The Need

There are many reasons why people falter, and perhaps as many why they recover. Yet there is no denying that recovery can happen when hope is coupled with opportunity, and that the recovery of each individual or family benefits the entire community.

For more than twenty years, Homes with Hope has been providing both hope and opportunity to our community’s individuals and families, who, by virtue of mental illness, substance abuse or domestic hardship, have temporarily lost their ability to lead independent and productive lives.

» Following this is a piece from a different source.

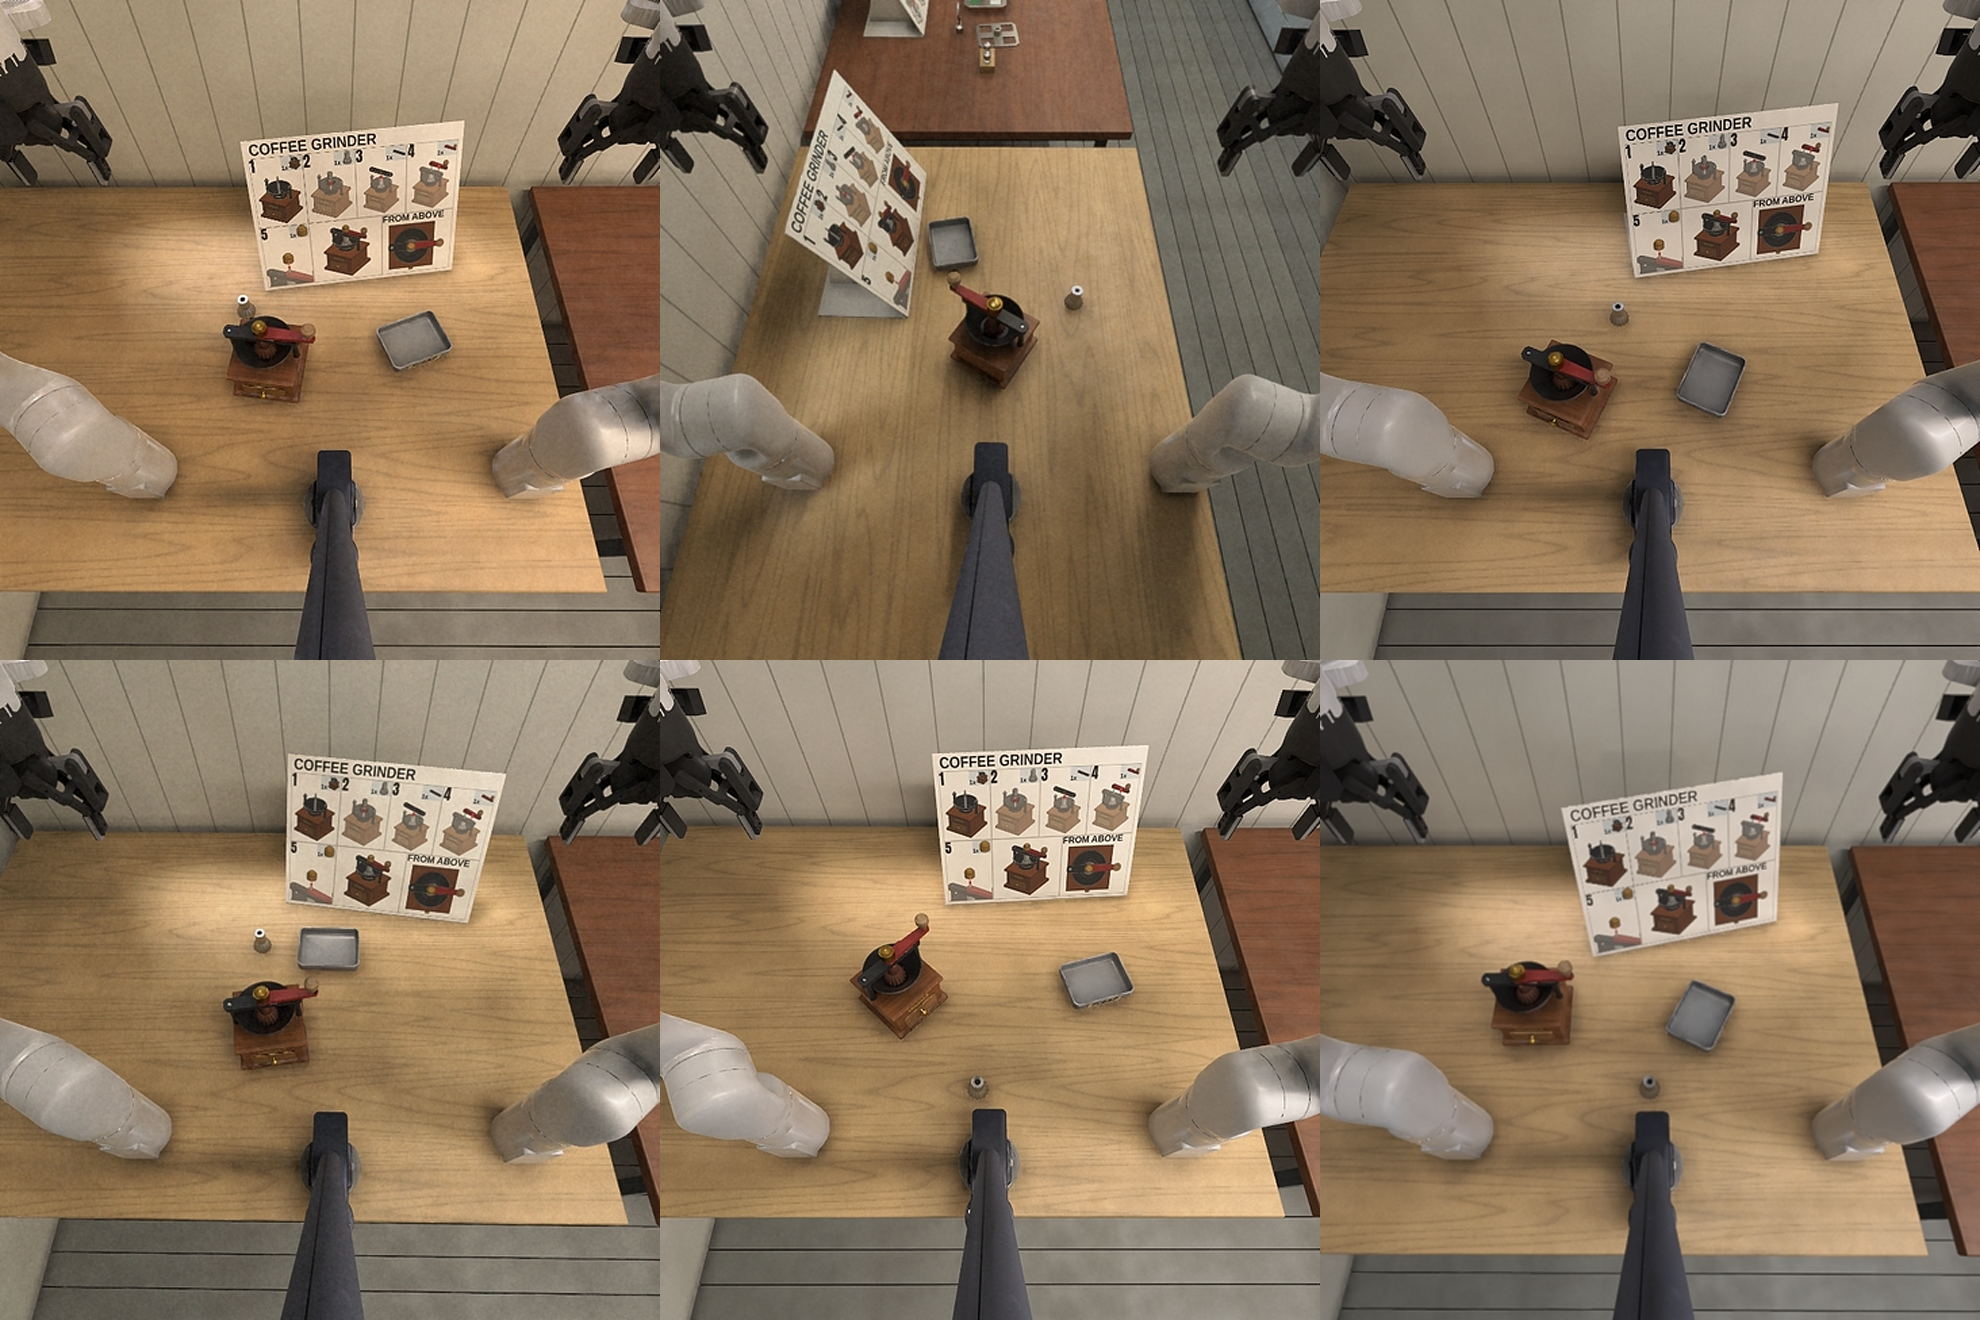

Homes with Hope, through a skilled professional staff and a broad network of compassionate community volunteers, has helped them regain their footing by providing temporary housing, food and clothing, casework, medical assistance, and job information, training and placement: all leading to greater self-esteem and independence.

Jackie

Jackie is an example of a suburban homeless mom. She is mentally ill and has struggled with addiction. During her time at the Bacharach Community she embraced sobriety and treatment for her mental illness. Mental illness does not change one’s intelligence. Jackie is a college graduate. However, before she accepted treatment she had trrouble holding onto a job. Being sheltered at the Bacharach Community gave her the space and time to become stable on her medications and to establish a supportive relationship with the AA community.

Jackie attended JumpStart, a program offered jointly by our WMI (Woman’s Mentoring Initiative) program and the Town of Westport. One of the presenters, a life coach, made such an impression upon her that she saw him weekly to work on her future.
In addition to her education, Jackie has a skill. She found employment and gained a reputation as a hard and creative worker. This was the last piece required to move out of the shelter and on her own again. With the tools she has gained while being at the Bacharach Community she has been successful.

Mentors Can Benefit, Too

The focus of the WMI program is generally on the mentee. The goal is to have that person gain something positive from the relationship that will help her move forward in a positive direction. However, there are times when the mentor gains much more out of the relationship than they had even anticipated.

Betty came to WMI as a volunteer mentor approximately a year after her husband had died. She had a lot of time on her hands and felt like it was a good time to get involved in the community again. She was a wonderful mentor to Jane, the woman she was matched with, who struggled with many issues, including family relationships, low-income and mental illness. Betty was truly there for Jane, as a friend. She listened to her issues, tried to understand them, offered her opinion appropriately and asked for help or advice from the Program Director when she needed it. At the end of the year, Jane stated that she really enjoyed their time together and appreciated the help and companionship that the mentoring relationship had provided her. At the same time, Betty said that the mentoring experience was one of the best things she had done that year. She explained that the year after her husband died was a terribly difficult time for her. Being a mentor not only gave her something to do, it allowed her to think about someone other than herself. She felt she learned more about herself through the relationship and was very grateful for the experience.

Another woman, Kate, volunteered as a mentor about the same time as Betty. She was matched with a mentee, Ann, who had recently been divorced. Ann had come from another country where she had an advanced degree and had been employed for a few years. She had stopped working after she got married and had children and had not worked in many years. In addition, her degree was not recognized in this country, so she really had to go back to school here in order to get a good job. Ann had three young boys and received no child support or alimony from her ex-husband who was out of work himself and living off the trust fund of his new girlfriend. Kate was able to provide friendship and support as well as sound career and parenting advice to the Ann. During the course of their year together, it happened that Kate unexpectedly found herself in a similar divorce situation. Throughout the rest of their time together the Kate stated repeatedly that she drew strength from Ann and that she was a true inspiration to her. She felt fortunate in a way to have witnessed Ann dealing with a very difficult situation. She said that many people, including her, might not be as pro-active given the same circumstances; and when Kate was feeling like she couldn’t cope with her own life, she would think of her mentee and realize that she had to move on and deal with the situation. Kate shared these feelings with Ann that was a great boost to her self-esteem. Around the time that their year together ended, Kate moved to New York City. The two women plan to stay in touch and at their last “official” meeting together they talked about getting together in the City, when Ann’s children were with their father for a day.